/vt

DARMA/vt => Virtual Transport

Primary LanguageC++OtherNOASSERTION

vt => virtual transport

Introduction : What is vt?

vt is an active messaging layer that utilizes C++ object virtualization to manage virtual endpoints with automatic location management. vt is directly built on top of MPI to provide efficient portability across different machine architectures. Empowered with virtualization, vt can automatically perform dynamic load balancing to schedule scientific applications across diverse platforms with minimal user input.

vt abstracts the concept of a node/rank/worker/thread so a program can be written in terms of virtual entities that are location independent. Thus, they can be automatically migrated and thereby executed on varying hardware resources without explicit programmer mapping, location, and communication management.

Building

vt can be built with cmake.

To build vt, one must obtain the following dependencies:

Optional:

If testing is enabled:

If threading is enabled:

  • OpenMP or
  • std::threads (default from C++ compiler)

Required:

  • detector, (vt ecosystem)
  • checkpoint, (vt ecosystem)
  • MPI, (mpich/openmpi/mvapich)

Automatic build

The "auto" builder is located here: git@github.com:darma-mpi-backend/vt-auto-build.git

To learn how to use to auto builder follow the directions in the vt-auto-build repository.

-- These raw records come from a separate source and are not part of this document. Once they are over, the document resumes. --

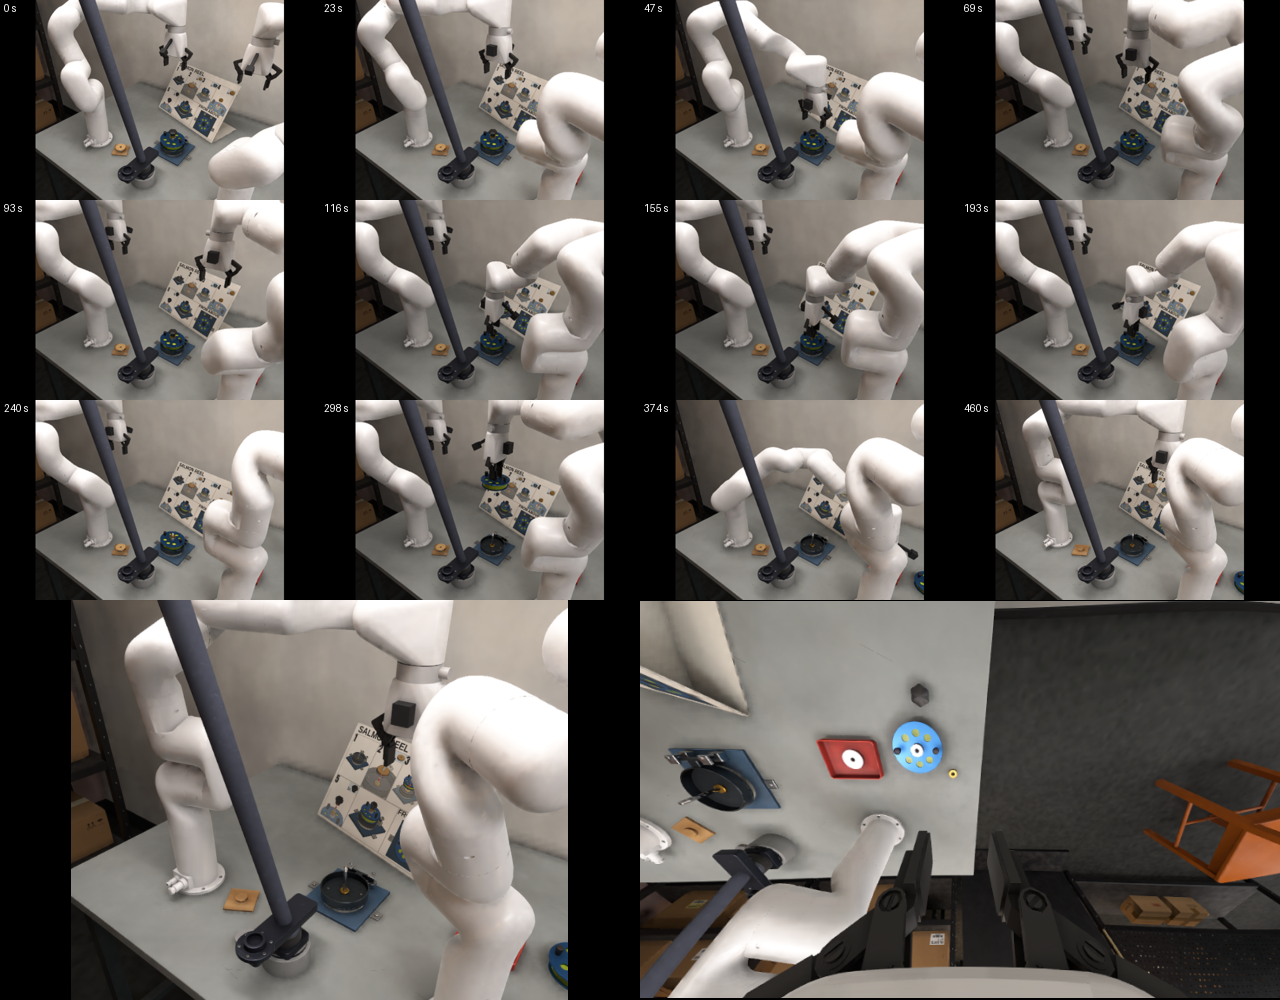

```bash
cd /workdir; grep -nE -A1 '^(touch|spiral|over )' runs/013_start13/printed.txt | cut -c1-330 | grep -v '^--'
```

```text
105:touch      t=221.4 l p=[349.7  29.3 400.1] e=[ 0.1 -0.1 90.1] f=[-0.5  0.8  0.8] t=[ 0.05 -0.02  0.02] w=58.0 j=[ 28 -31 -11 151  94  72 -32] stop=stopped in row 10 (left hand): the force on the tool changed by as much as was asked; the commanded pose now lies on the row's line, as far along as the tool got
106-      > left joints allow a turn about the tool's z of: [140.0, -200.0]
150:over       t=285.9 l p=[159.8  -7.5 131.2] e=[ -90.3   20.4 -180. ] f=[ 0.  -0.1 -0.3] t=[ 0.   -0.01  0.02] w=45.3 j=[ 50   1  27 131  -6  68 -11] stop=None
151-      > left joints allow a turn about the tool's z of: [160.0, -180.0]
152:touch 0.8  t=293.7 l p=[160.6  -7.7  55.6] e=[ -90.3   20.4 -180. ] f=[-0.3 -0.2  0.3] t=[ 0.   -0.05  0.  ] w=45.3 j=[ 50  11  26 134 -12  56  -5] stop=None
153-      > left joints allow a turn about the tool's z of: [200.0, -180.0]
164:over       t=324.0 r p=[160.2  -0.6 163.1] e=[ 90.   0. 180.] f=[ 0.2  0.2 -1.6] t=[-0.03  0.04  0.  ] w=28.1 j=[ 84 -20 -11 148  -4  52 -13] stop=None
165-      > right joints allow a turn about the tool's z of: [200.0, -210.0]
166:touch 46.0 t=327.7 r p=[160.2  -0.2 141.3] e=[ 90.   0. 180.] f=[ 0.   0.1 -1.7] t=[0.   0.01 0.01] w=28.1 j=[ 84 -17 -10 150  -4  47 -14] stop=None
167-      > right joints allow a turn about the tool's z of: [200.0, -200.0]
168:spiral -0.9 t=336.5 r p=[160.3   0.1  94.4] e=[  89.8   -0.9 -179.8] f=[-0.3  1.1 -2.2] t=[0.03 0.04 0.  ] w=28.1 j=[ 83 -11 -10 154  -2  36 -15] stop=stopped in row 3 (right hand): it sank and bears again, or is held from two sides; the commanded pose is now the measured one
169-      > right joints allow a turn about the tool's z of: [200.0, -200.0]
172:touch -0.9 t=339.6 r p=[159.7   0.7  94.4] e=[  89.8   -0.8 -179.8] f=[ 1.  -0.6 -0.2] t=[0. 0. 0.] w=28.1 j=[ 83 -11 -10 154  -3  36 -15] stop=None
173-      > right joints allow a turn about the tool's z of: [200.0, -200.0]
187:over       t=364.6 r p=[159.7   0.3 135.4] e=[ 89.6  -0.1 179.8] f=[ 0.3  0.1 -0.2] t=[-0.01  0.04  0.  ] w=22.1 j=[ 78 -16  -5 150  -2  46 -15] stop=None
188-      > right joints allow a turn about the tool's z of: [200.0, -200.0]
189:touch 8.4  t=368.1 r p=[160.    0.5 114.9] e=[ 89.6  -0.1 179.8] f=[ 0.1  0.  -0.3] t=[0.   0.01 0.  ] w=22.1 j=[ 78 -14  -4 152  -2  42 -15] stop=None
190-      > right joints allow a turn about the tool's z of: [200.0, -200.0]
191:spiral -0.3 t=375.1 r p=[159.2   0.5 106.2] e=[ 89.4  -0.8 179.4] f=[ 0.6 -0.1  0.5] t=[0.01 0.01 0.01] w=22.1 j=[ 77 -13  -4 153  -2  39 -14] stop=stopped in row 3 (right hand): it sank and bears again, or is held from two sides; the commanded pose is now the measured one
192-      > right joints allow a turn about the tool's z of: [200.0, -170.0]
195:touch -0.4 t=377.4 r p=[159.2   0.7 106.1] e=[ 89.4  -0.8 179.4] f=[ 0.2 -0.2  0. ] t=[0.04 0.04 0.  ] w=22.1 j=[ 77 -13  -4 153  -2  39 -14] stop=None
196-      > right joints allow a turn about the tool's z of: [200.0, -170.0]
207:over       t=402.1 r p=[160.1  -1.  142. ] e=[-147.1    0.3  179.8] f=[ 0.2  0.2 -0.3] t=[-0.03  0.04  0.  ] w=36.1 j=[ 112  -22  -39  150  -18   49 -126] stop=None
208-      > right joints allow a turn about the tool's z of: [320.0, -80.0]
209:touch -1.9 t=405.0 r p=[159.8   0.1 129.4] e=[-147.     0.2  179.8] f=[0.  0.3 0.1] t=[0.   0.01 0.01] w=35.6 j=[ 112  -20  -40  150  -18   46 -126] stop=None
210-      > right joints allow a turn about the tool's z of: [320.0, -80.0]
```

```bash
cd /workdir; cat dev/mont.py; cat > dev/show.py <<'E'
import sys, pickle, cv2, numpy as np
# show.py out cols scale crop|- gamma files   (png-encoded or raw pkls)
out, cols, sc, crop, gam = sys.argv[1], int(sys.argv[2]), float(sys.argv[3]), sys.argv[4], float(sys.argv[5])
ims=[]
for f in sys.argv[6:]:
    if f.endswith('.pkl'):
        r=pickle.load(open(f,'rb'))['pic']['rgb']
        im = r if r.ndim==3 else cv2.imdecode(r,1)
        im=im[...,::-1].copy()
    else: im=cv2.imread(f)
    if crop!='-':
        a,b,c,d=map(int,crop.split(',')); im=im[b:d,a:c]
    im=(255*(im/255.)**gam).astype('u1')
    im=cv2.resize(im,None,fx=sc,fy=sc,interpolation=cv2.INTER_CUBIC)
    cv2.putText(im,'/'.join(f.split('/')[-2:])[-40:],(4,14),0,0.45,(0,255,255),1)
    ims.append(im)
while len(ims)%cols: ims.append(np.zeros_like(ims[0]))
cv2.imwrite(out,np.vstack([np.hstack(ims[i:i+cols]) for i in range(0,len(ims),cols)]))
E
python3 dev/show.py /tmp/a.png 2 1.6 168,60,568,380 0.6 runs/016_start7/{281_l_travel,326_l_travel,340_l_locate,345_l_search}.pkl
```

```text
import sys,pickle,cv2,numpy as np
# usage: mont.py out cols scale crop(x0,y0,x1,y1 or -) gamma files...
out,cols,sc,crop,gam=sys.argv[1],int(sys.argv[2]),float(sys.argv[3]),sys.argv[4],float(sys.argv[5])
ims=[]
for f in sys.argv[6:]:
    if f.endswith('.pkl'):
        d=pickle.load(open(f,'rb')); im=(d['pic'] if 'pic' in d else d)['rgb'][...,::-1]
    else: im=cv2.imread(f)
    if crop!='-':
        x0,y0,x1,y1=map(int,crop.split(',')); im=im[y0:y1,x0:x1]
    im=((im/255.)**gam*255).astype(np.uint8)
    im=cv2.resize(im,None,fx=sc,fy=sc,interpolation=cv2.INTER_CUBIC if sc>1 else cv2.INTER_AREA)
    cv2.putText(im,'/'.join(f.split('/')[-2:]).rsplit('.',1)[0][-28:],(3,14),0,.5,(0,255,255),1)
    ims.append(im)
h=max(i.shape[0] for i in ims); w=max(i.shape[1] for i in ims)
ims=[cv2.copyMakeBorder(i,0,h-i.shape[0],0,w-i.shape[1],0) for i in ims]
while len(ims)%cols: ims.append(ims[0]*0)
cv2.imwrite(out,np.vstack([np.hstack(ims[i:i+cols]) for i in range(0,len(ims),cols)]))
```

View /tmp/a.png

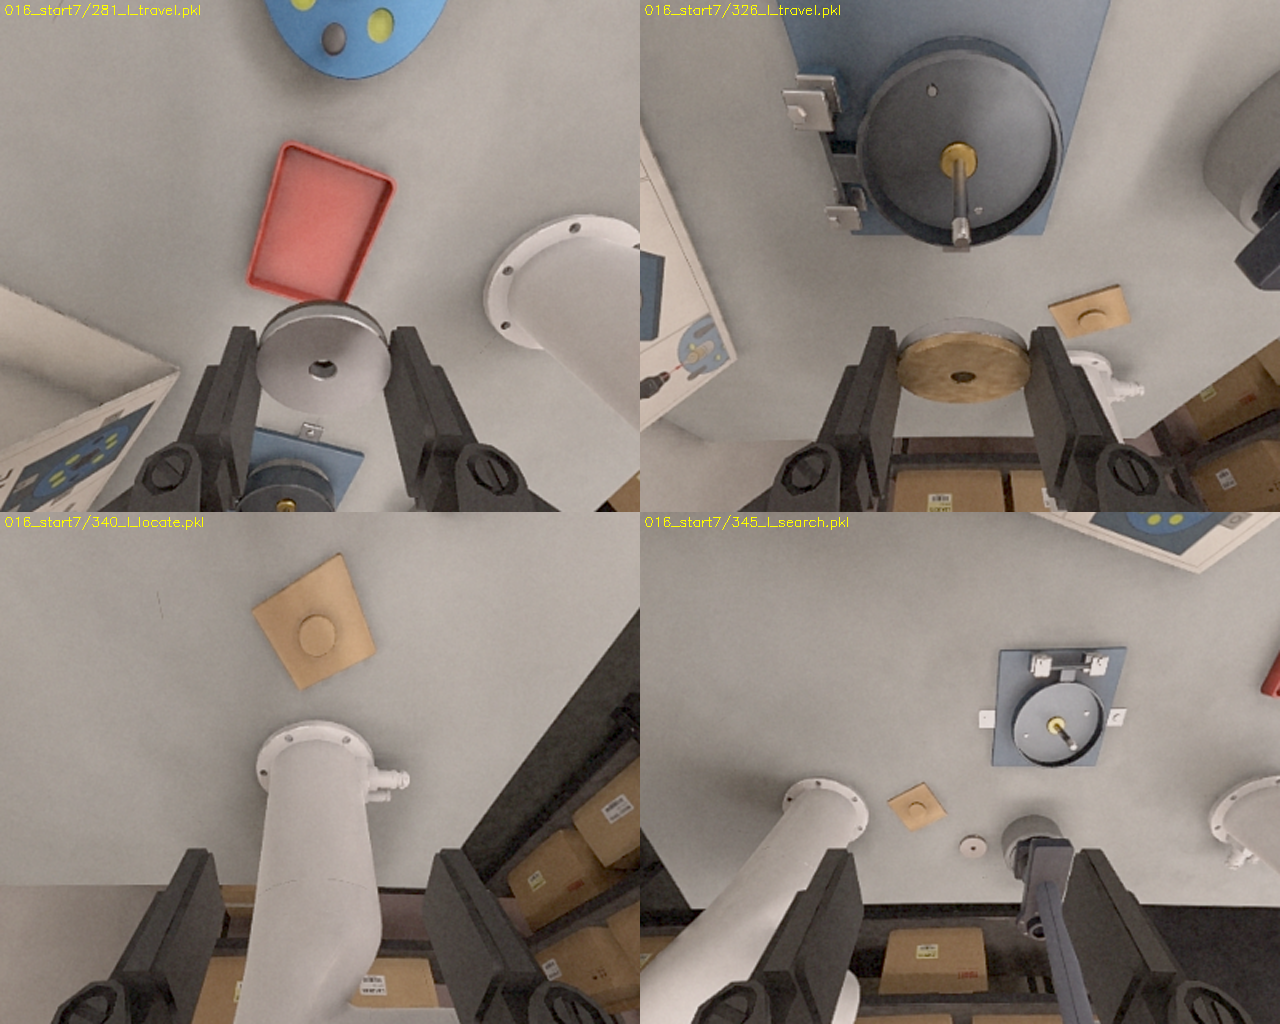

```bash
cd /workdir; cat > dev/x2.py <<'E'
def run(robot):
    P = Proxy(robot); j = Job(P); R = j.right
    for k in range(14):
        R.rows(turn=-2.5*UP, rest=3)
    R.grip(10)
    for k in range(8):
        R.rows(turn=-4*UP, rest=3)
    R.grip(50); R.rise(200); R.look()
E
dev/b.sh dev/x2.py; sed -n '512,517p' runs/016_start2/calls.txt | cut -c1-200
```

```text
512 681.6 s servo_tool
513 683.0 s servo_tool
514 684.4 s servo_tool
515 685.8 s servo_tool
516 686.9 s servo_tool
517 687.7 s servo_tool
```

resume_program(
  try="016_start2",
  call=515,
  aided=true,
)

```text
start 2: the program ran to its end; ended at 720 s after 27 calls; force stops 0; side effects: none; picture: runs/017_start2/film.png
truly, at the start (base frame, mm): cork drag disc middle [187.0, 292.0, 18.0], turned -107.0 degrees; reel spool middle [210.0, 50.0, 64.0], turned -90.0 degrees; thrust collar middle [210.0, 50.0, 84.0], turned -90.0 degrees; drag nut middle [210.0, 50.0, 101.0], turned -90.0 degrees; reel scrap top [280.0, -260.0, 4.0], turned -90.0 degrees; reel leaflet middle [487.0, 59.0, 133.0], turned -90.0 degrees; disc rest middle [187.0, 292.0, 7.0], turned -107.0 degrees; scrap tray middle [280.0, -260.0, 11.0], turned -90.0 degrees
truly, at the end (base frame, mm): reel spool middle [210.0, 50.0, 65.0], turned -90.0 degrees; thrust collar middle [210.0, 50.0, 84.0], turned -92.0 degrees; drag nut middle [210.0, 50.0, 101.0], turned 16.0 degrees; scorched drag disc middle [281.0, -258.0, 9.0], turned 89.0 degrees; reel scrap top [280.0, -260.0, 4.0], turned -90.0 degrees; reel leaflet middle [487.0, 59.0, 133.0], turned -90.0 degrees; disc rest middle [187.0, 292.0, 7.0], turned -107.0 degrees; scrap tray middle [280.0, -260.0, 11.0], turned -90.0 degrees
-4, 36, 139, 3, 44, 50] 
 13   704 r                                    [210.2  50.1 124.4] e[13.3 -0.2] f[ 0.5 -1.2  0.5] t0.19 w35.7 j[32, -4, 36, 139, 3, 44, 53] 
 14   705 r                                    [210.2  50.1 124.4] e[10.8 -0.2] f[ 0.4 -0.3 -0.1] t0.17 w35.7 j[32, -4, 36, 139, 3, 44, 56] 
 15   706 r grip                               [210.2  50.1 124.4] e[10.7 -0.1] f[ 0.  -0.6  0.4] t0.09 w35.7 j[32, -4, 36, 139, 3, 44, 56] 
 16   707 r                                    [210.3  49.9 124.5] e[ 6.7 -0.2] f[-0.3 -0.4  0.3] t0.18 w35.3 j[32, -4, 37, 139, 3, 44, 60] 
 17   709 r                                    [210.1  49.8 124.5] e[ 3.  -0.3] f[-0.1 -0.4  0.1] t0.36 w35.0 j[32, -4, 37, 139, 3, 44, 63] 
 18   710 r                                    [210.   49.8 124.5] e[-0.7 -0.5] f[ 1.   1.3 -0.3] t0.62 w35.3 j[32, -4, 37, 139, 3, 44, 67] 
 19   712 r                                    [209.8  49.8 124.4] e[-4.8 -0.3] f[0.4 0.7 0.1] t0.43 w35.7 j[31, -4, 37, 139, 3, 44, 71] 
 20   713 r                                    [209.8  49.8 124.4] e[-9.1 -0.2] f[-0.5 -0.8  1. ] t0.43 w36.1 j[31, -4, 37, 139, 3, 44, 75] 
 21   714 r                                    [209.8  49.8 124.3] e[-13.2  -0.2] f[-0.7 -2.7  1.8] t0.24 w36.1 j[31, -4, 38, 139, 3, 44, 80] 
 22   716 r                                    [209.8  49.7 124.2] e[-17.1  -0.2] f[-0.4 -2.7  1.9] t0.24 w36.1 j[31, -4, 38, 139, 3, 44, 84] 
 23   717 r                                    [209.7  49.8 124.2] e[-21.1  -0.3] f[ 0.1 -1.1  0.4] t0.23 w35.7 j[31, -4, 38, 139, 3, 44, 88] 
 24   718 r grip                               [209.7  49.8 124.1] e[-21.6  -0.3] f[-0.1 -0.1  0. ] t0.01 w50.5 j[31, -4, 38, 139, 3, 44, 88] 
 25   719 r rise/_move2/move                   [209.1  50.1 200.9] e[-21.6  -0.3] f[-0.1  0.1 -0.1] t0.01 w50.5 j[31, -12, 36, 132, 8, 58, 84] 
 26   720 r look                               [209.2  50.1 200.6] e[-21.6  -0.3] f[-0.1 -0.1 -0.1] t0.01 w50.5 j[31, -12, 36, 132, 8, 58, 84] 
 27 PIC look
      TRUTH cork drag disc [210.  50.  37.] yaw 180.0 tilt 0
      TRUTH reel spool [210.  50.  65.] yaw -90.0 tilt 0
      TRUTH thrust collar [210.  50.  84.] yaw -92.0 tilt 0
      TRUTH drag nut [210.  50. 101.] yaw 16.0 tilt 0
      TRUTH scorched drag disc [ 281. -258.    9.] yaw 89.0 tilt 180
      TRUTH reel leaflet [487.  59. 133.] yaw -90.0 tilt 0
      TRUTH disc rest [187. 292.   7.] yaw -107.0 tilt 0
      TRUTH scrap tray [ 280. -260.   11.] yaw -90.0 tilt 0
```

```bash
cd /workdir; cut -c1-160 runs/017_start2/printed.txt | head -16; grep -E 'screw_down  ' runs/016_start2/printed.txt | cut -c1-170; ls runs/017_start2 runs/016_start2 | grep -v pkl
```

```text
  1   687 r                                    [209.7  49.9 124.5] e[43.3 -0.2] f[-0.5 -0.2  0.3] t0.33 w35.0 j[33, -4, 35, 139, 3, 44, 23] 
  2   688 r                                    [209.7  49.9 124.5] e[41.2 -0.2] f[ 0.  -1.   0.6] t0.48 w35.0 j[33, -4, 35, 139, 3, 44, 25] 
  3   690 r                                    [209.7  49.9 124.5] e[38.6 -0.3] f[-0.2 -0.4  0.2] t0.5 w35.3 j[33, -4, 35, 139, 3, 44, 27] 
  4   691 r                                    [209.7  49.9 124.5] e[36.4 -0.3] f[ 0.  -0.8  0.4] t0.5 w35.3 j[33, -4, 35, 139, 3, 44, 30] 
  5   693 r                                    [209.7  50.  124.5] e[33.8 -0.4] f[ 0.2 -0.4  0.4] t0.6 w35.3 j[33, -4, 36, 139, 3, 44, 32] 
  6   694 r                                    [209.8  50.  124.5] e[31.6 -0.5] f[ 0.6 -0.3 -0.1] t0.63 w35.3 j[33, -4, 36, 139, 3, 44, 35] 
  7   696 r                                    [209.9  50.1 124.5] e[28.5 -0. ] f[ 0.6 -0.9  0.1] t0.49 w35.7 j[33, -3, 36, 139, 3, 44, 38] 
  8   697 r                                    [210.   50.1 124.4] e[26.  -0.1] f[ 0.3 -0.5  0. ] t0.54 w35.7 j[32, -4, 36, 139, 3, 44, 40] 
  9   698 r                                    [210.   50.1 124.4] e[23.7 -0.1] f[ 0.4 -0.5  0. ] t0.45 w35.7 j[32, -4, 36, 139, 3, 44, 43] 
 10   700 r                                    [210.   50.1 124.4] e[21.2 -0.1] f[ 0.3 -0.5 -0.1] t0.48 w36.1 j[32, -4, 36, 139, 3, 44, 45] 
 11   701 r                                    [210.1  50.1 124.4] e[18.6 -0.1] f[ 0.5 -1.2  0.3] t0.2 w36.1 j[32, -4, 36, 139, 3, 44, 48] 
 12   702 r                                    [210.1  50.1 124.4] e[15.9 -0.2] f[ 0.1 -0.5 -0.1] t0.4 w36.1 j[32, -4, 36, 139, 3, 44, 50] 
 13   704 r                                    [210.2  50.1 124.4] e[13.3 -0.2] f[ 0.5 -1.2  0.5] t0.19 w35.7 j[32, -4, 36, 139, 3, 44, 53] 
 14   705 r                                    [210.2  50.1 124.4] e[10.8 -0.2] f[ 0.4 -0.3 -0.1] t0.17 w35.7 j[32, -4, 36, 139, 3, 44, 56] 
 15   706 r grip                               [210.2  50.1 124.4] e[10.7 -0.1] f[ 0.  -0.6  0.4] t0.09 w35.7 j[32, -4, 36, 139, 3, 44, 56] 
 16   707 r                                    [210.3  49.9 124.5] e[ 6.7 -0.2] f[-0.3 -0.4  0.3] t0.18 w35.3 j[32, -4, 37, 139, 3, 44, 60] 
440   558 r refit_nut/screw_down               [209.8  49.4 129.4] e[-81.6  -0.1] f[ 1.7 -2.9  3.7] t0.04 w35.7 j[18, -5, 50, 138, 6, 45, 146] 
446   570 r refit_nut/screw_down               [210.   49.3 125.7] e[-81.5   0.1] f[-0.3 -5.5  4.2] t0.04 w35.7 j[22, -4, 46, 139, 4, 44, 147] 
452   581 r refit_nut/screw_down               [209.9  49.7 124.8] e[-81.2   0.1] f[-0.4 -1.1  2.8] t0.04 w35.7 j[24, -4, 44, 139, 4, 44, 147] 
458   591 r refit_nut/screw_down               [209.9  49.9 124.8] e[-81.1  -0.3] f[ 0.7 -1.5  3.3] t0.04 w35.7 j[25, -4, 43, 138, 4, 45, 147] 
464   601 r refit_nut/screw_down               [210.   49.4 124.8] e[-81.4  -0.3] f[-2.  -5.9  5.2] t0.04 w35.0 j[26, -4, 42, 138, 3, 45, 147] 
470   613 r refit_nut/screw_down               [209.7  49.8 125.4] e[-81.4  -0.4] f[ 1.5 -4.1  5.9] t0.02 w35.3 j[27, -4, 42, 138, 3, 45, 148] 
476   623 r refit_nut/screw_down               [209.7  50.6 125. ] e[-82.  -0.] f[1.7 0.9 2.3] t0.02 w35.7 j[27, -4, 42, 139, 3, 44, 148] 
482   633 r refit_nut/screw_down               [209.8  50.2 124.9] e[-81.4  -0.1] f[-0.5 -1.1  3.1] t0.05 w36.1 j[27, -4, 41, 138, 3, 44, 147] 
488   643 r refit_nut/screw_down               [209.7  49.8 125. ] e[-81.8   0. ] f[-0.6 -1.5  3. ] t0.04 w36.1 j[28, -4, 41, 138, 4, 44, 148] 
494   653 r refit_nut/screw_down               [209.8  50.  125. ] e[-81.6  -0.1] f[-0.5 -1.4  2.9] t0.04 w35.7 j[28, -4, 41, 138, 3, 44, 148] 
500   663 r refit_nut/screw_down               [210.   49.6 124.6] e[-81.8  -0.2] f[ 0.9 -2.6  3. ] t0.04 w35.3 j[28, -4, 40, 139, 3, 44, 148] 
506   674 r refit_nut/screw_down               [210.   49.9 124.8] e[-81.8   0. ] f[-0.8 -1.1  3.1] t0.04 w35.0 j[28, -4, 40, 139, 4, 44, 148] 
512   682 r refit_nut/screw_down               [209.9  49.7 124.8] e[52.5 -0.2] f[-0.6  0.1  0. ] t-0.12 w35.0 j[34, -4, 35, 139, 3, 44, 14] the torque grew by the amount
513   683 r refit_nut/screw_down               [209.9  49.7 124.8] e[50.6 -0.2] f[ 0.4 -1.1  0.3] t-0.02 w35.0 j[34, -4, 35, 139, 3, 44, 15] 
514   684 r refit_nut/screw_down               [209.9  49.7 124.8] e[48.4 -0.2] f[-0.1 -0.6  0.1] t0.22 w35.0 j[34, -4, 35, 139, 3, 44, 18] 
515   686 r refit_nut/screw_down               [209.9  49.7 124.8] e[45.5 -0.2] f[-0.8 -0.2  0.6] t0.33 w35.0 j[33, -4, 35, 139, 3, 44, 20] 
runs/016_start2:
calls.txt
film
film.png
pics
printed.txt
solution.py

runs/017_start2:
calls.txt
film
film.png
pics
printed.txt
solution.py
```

The options to the script can be found by executing this on the command line:

$ git clone git@github.com:darma-mpi-backend/vt-auto-build.git
$ cd vt-auto-build
$ perl ./auto.pl --help
  usage auto.pl <arguments>...
  Format each argument to script as: <argname>=<argval>
  Example: "auto.pl mode=fast"
    <argument-name>  |  <required> | <default>           |  <value>
    build_mode       |  true       | <no-default-value>  |  <no-default-value>
    compiler_c       |  true       | <no-default-value>  |  <no-default-value>
    compiler_cxx     |  true       | <no-default-value>  |  <no-default-value>
    vt_build_mode    |  false      |                     |
    root_dir         |  false      | <path>              |  <path>
    build_tests      |  false      | 1                   |  1
    kokkos           |  false      |                     |
    build_kokkos     |  false      | 0                   |  0
    prefix           |  false      |                     |
    par              |  false      | 14                  |  14
    dry_run          |  false      | 0                   |  0
    verbose          |  false      | 0                   |  0
    gtest            |  false      |                     |
    clean            |  false      | 0                   |  0
    backend          |  false      | 0                   |  0
    atomic           |  false      |                     |
    mpi_cc           |  false      |                     |
    mpi_cxx          |  false      |                     |

This command may get you most of the way there:

$ perl ./auto.pl build_mode=debug compiler_c=clang-3.9     \
  compiler_cxx=clang++-3.9 prefix=my-prefix-dir

Manual Build

To start out, obtain gtest, detector, and checkpoint (in that order). Stitch them up with cmake, by passing the appropriate paths as they are built.

Build and install them.

Once all the dependencies are properly installed, point vt cmake to the install paths of each one of them. To build vt, the script located at vt/scripts/build_pl.pl can be run to configure cmake for building. The following is an example of how to use the script to configure with openmpi and clang 3.9 compilers:

$ mkdir vt-build
$ cd vt-build
$ perl ../vt/scripts/build_vt.pl build_mode=debug compiler=clang               \
  compiler_c=mpicc-openmpi-clang39 compiler_cxx=mpicxx-openmpi-clang39         \
  build_tests=1 vt_install=../vt-install

Run cmake and enjoy!

If vt is built with testing, make test can be executed to run the unit and integration tests. The components detector, and checkpoint can be found within the vt ecosystem. They are separate repositories but are exported as separate cmake packages for reusability.